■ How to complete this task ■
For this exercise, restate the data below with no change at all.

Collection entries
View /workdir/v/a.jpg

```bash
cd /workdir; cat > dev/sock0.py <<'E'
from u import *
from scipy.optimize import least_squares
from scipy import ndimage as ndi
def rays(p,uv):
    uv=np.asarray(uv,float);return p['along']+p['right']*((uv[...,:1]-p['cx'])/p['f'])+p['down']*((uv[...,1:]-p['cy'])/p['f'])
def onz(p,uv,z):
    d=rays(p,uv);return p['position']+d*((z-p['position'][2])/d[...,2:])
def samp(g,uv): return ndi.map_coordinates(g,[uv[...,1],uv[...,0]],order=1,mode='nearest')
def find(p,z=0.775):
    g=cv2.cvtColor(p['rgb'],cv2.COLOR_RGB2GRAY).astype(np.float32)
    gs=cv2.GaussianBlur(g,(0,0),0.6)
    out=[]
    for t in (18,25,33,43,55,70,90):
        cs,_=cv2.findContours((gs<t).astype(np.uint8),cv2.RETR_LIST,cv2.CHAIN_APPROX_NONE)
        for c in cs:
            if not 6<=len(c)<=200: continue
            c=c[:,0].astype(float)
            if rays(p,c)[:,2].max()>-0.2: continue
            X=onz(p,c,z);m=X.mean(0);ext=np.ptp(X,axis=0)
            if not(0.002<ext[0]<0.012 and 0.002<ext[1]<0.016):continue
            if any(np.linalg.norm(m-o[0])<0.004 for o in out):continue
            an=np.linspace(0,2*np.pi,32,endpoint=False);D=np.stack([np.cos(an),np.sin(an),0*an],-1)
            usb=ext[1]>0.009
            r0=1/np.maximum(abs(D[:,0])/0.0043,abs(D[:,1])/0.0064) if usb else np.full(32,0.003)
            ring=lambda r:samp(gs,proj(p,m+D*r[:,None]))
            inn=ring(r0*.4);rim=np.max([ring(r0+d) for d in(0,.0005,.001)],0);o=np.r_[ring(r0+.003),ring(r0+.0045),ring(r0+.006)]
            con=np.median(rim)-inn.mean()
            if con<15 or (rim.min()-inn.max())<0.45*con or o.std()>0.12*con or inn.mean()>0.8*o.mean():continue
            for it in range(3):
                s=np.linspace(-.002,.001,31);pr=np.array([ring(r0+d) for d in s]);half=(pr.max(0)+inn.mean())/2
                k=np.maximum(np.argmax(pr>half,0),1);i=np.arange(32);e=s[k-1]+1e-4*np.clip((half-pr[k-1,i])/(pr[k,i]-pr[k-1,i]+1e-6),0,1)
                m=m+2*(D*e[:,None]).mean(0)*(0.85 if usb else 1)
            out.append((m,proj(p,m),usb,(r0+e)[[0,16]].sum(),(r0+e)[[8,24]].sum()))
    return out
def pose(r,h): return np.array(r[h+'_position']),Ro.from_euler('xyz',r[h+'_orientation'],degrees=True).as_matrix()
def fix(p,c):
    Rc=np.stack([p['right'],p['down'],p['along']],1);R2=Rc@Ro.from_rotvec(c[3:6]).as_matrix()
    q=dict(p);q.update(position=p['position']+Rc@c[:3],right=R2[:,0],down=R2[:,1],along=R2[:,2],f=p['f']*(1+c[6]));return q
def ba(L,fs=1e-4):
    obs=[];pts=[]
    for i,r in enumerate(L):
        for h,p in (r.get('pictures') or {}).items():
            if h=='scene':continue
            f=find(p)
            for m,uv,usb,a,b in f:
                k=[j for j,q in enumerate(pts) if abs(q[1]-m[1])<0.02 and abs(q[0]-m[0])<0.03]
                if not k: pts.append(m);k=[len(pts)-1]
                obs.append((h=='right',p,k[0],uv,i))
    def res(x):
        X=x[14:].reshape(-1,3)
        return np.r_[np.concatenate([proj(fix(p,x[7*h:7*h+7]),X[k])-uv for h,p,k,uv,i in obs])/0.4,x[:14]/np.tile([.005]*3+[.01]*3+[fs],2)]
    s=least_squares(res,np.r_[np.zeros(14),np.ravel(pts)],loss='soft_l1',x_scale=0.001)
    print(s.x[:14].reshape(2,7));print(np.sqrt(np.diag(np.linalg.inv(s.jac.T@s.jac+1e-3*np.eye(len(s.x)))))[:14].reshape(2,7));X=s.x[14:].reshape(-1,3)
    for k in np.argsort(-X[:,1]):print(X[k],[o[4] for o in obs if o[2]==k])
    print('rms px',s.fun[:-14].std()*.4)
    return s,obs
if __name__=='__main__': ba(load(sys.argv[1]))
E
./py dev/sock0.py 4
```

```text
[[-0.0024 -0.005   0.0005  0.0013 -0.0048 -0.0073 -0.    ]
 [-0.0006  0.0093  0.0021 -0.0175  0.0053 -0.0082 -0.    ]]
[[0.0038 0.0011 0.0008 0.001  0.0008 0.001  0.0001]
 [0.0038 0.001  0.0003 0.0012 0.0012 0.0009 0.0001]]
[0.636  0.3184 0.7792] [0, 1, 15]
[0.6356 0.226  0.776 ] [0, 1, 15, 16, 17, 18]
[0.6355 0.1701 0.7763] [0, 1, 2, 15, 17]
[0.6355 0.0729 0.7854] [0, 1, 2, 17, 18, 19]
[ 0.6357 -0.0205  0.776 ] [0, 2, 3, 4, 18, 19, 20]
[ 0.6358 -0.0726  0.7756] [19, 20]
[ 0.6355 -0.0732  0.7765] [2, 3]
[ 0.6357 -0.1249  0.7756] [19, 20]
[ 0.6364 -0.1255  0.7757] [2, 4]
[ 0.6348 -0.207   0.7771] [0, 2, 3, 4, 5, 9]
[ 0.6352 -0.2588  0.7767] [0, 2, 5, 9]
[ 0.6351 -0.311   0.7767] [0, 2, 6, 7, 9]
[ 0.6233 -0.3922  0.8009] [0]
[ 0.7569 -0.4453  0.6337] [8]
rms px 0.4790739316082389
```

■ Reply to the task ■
View /workdir/v/a.jpg

```bash
cd /workdir; cat > dev/sock0.py <<'E'
from u import *
from scipy.optimize import least_squares
from scipy import ndimage as ndi
def rays(p,uv):
    uv=np.asarray(uv,float);return p['along']+p['right']*((uv[...,:1]-p['cx'])/p['f'])+p['down']*((uv[...,1:]-p['cy'])/p['f'])
def onz(p,uv,z):
    d=rays(p,uv);return p['position']+d*((z-p['position'][2])/d[...,2:])
def samp(g,uv): return ndi.map_coordinates(g,[uv[...,1],uv[...,0]],order=1,mode='nearest')
def find(p,z=0.775):
    g=cv2.cvtColor(p['rgb'],cv2.COLOR_RGB2GRAY).astype(np.float32)
    gs=cv2.GaussianBlur(g,(0,0),0.6)
    out=[]
    for t in (18,25,33,43,55,70,90):
        cs,_=cv2.findContours((gs<t).astype(np.uint8),cv2.RETR_LIST,cv2.CHAIN_APPROX_NONE)
        for c in cs:
            if not 6<=len(c)<=200: continue
            c=c[:,0].astype(float)
            if rays(p,c)[:,2].max()>-0.2: continue
            X=onz(p,c,z);m=X.mean(0);ext=np.ptp(X,axis=0)
            if not(0.002<ext[0]<0.012 and 0.002<ext[1]<0.016):continue
            if any(np.linalg.norm(m-o[0])<0.004 for o in out):continue
            an=np.linspace(0,2*np.pi,32,endpoint=False);D=np.stack([np.cos(an),np.sin(an),0*an],-1)
            usb=ext[1]>0.009
            r0=1/np.maximum(abs(D[:,0])/0.0043,abs(D[:,1])/0.0064) if usb else np.full(32,0.003)
            ring=lambda r:samp(gs,proj(p,m+D*r[:,None]))
            inn=ring(r0*.4);rim=np.max([ring(r0+d) for d in(0,.0005,.001)],0);o=np.r_[ring(r0+.003),ring(r0+.0045),ring(r0+.006)]
            con=np.median(rim)-inn.mean()
            if con<15 or (rim.min()-inn.max())<0.45*con or o.std()>0.12*con or inn.mean()>0.8*o.mean():continue
            for it in range(3):
                s=np.linspace(-.002,.001,31);pr=np.array([ring(r0+d) for d in s]);half=(pr.max(0)+inn.mean())/2
                k=np.maximum(np.argmax(pr>half,0),1);i=np.arange(32);e=s[k-1]+1e-4*np.clip((half-pr[k-1,i])/(pr[k,i]-pr[k-1,i]+1e-6),0,1)
                m=m+2*(D*e[:,None]).mean(0)*(0.85 if usb else 1)
            out.append((m,proj(p,m),usb,(r0+e)[[0,16]].sum(),(r0+e)[[8,24]].sum()))
    return out
def pose(r,h): return np.array(r[h+'_position']),Ro.from_euler('xyz',r[h+'_orientation'],degrees=True).as_matrix()
def fix(p,c):
    Rc=np.stack([p['right'],p['down'],p['along']],1);R2=Rc@Ro.from_rotvec(c[3:6]).as_matrix()
    q=dict(p);q.update(position=p['position']+Rc@c[:3],right=R2[:,0],down=R2[:,1],along=R2[:,2],f=p['f']*(1+c[6]));return q
def ba(L,fs=1e-4):
    obs=[];pts=[]
    for i,r in enumerate(L):
        for h,p in (r.get('pictures') or {}).items():
            if h=='scene':continue
            f=find(p)
            for m,uv,usb,a,b in f:
                k=[j for j,q in enumerate(pts) if abs(q[1]-m[1])<0.02 and abs(q[0]-m[0])<0.03]
                if not k: pts.append(m);k=[len(pts)-1]
                obs.append((h=='right',p,k[0],uv,i))
    def res(x):
        X=x[14:].reshape(-1,3)
        return np.r_[np.concatenate([proj(fix(p,x[7*h:7*h+7]),X[k])-uv for h,p,k,uv,i in obs])/0.4,x[:14]/np.tile([.005]*3+[.01]*3+[fs],2)]
    s=least_squares(res,np.r_[np.zeros(14),np.ravel(pts)],loss='soft_l1',x_scale=0.001)
    print(s.x[:14].reshape(2,7));print(np.sqrt(np.diag(np.linalg.inv(s.jac.T@s.jac+1e-3*np.eye(len(s.x)))))[:14].reshape(2,7));X=s.x[14:].reshape(-1,3)
    for k in np.argsort(-X[:,1]):print(X[k],[o[4] for o in obs if o[2]==k])
    print('rms px',s.fun[:-14].std()*.4)
    return s,obs
if __name__=='__main__': ba(load(sys.argv[1]))
E
./py dev/sock0.py 4
```

```text
[[-0.0024 -0.005   0.0005  0.0013 -0.0048 -0.0073 -0.    ]
 [-0.0006  0.0093  0.0021 -0.0175  0.0053 -0.0082 -0.    ]]
[[0.0038 0.0011 0.0008 0.001  0.0008 0.001  0.0001]
 [0.0038 0.001  0.0003 0.0012 0.0012 0.0009 0.0001]]
[0.636  0.3184 0.7792] [0, 1, 15]
[0.6356 0.226  0.776 ] [0, 1, 15, 16, 17, 18]
[0.6355 0.1701 0.7763] [0, 1, 2, 15, 17]
[0.6355 0.0729 0.7854] [0, 1, 2, 17, 18, 19]
[ 0.6357 -0.0205  0.776 ] [0, 2, 3, 4, 18, 19, 20]
[ 0.6358 -0.0726  0.7756] [19, 20]
[ 0.6355 -0.0732  0.7765] [2, 3]
[ 0.6357 -0.1249  0.7756] [19, 20]
[ 0.6364 -0.1255  0.7757] [2, 4]
[ 0.6348 -0.207   0.7771] [0, 2, 3, 4, 5, 9]
[ 0.6352 -0.2588  0.7767] [0, 2, 5, 9]
[ 0.6351 -0.311   0.7767] [0, 2, 6, 7, 9]
[ 0.6233 -0.3922  0.8009] [0]
[ 0.7569 -0.4453  0.6337] [8]
rms px 0.4790739316082389
```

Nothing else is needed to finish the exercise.